Cyprus Laws Differ For Overseas Property Owners

  • 16 years ago
  • Uncategorized
Overseas property buyers purchasing Cypriot property may be unaware of the legal position regarding their assets if the die in Cyprus. Lawyers at Pro Act Partnership a legal company specialising in expat Legal & Tax advice has clarified the position that may surprise many expats with homes in Cyprus.
Cypriot law diifers with UK and other European laws when it comes to dealing with a persons Will. The fact is that if you die without a Will your estate passes automatically to your children – not your spouse. Also, it could be expensive because of unavoidable taxes and fees.

The very wealthy are able to make trusts and foundations to hold overseas assets and control ownerships when people die, these same rules are available to everyone and using them can avoid expensive and lengthy probate costs.

ProACT Partnership who made the position clear were established in 2002 by Birmingham solicitor Gareth Fatchett & Sam Orgill in Cyprus to offer UK standards of legal and financial expatriate advice for family and business, living abroad and buying overseas property and offer advice on a wide range of matters including tax and wills.

Sam Orgill, MD says,” You need to look forward and plan how you want your assets and your family’s security protected against unnecessary expenses, delays and distress at a difficult time when someone dies or is incapacitated through illness. We look at every case independently as each family’s Will or Trust, is dependant on the type and amount of their assets and even more importantly, family values.”

Cyprus lawyers can charge, by law, a fixed amount for Probate work, typically in excess of 12% of the estate value. That is a whopping 12,000 euros for every 100,000 euros of worldwide property and investment assets, a very expensive exercise which could be avoided by planning ahead.

If you die without a Will with Cyprus assets, the courts will appoint a solicitor who will charge the full Probate cost. Another concern arises if you do not have a Will and the children inherit, the children could simply sign affidavits to “give up” their rights to inherit in favour of the spouse, this only adds additional expense and delay to death intestate. But, the children could refuse to hand over the assets to the spouse and there is nothing can be done to force them.

There is no UK or Cyprus Inheritance Tax on first death between UK domiciled married couples. They can transfer twice the Nil Rate Band on second death £624,000 without Inheritance Tax but Cyprus real estate property and land, motor vehicles and business still need probate. Using family members can avoid “fixed” solicitor’s costs.

Sometimes separate Wills for separate jurisdictions can settle assets in different countries, reducing Inheritance Tax and delays in Probate – currently two years plus in Cyprus.

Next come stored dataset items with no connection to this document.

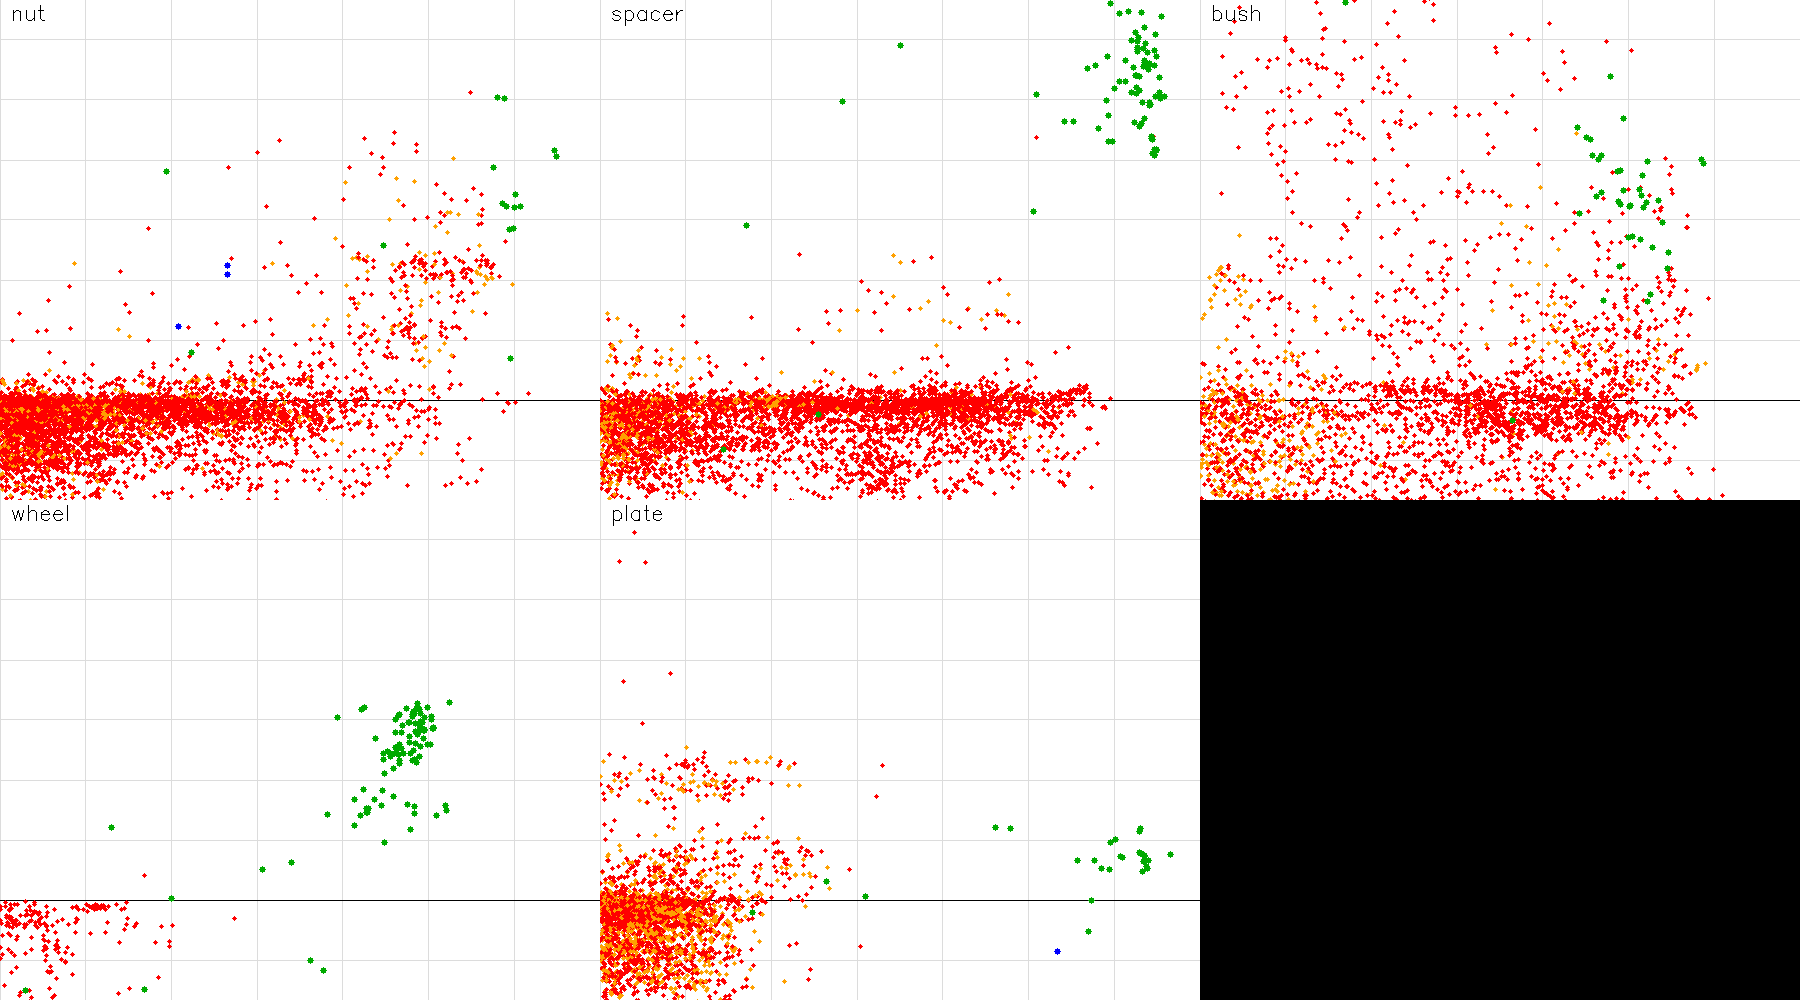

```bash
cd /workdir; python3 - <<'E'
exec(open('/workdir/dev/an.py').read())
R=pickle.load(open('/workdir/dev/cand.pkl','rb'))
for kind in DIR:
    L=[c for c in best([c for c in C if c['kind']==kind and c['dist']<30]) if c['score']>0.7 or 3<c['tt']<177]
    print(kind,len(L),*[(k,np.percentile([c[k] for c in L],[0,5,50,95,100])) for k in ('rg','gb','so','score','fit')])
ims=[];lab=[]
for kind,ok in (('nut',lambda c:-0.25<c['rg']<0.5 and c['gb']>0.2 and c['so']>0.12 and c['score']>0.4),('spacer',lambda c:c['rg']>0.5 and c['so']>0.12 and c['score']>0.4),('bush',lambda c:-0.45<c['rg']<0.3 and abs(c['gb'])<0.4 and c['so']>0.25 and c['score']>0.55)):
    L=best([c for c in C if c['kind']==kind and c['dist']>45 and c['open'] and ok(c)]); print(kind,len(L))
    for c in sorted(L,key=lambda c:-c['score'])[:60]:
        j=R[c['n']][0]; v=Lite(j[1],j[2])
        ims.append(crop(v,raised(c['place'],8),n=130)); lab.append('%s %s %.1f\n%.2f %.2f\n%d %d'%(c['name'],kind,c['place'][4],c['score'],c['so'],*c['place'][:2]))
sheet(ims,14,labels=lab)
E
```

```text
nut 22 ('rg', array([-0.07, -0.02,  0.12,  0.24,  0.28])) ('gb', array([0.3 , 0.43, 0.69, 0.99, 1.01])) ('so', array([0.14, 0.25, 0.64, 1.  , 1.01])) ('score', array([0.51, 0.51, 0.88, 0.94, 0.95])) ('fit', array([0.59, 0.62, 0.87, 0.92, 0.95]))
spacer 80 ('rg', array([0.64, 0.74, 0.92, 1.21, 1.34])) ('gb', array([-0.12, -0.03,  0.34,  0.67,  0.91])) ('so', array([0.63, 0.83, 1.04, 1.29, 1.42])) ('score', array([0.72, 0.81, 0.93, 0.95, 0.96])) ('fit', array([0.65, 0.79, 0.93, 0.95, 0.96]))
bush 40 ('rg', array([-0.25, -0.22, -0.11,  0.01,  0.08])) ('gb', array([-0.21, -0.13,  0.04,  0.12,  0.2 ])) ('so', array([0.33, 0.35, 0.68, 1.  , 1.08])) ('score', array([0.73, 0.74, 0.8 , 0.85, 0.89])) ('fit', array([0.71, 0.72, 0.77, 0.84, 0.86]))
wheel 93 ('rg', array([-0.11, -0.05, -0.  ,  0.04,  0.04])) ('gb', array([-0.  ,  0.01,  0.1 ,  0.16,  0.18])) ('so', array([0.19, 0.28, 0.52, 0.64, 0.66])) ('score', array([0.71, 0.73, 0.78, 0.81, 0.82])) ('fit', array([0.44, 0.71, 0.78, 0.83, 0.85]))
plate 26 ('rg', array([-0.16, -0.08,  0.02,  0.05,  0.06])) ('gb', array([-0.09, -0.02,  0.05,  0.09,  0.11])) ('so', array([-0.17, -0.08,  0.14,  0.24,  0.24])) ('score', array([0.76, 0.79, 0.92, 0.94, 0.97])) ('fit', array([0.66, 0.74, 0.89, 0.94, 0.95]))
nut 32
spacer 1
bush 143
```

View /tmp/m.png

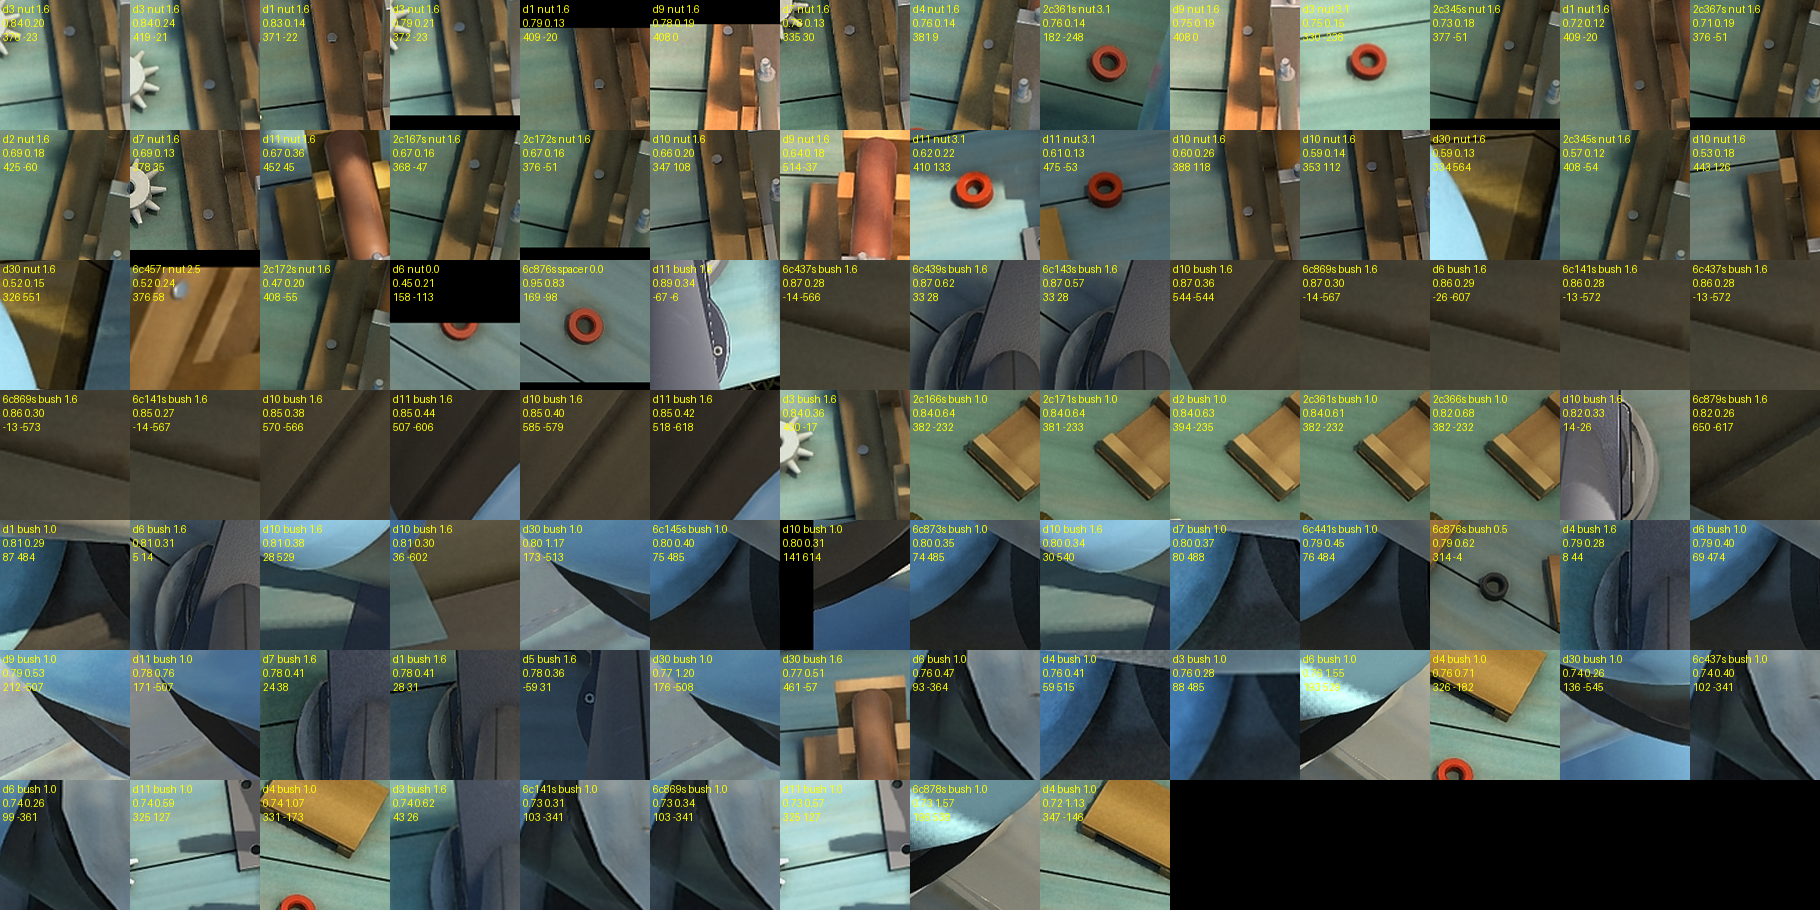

One can also look at a “Trust” which is in effect a “living Will” where you give your personal assets to a new legal entity called a Trust. Subject to tax rules you can continue to have an element of direct and control these assets and have a Trust Will to provide for the distribution of assets on death.

Trusts can be a good way of avoiding tax on family assets down the generations, avoiding children acquiring their own Savings and Inheritance Tax liabilities. Trusts also avoid Investment and Savings being frozen on death pending the settlement of Probate with an average of 9 months in the UK.

Added Sam, “The option to “give it away”, during your life time – which is not as silly as it sounds allows the family to control the distribution of assets and inheritance without the delay and expense of Probate.

The important thing to remember is that you have spent your lifetime securing financial protection; with one astute act you can ensure continuance of that for your family. Seeking professional advisors fully conversant with the expatriate laws in Cyprus can protect your family’s future and your peace of mind”.